No era lo que había esperado. Hace tres años en Irak vi entrar a las tropas norteamericanas a la población fronteriza de Safwan. Y lo que vi -ahora entiendo- era un aviso de la tragedia que estaba por venir.

El ejército de Estados Unidos no estaba siendo recibido con flores ni con música por los iraquíes. Por el contrario, los hombres en las calles y las mujeres detrás de las puertas de sus casas actuaban como si no vieran el ruidoso paso de los tanques y vehículos militares de los estadounidenses. Los trataban como si no existieran.

Los días del dictador Saddam Hussein estaban contados pero no había alegría en sus caras. Nadie -pensé en ese entonces- se alegra de que le invadan su casa. Pero esa dureza y resistencia inicial era un presagio.

Otra observación. Me llamaba la atención que no hubiera soldados iraquíes o guardias disparando contra el avance de las tropas estadounidenses, hasta que mi traductor me indicó que me fijara en los pies de los iraquíes. “Si llevan botas o zapatos son miembros del ejército de Saddam Hussein” me dijo. “El resto lleva sandalias o van descalzos.” Me pasé una buena parte del día que entré a Irak viendo al piso.

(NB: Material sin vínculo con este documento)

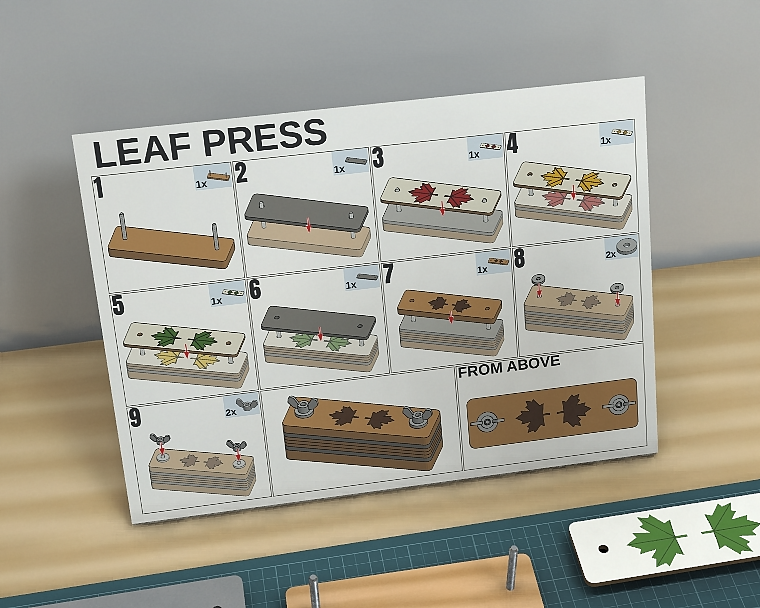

Cierto o no, todo parecía indicar que los fedayines iraquíes habían dejado a un lado sus uniformes militares y se habían mezclado con la población civil. Esa resistencia inicial a la invasión norteamericana que noté hace tres años, aunada a la multiplicación de grupos insurgentes y terroristas, ha hecho de Irak un callejón sin salida para Estados Unidos y para su presidente.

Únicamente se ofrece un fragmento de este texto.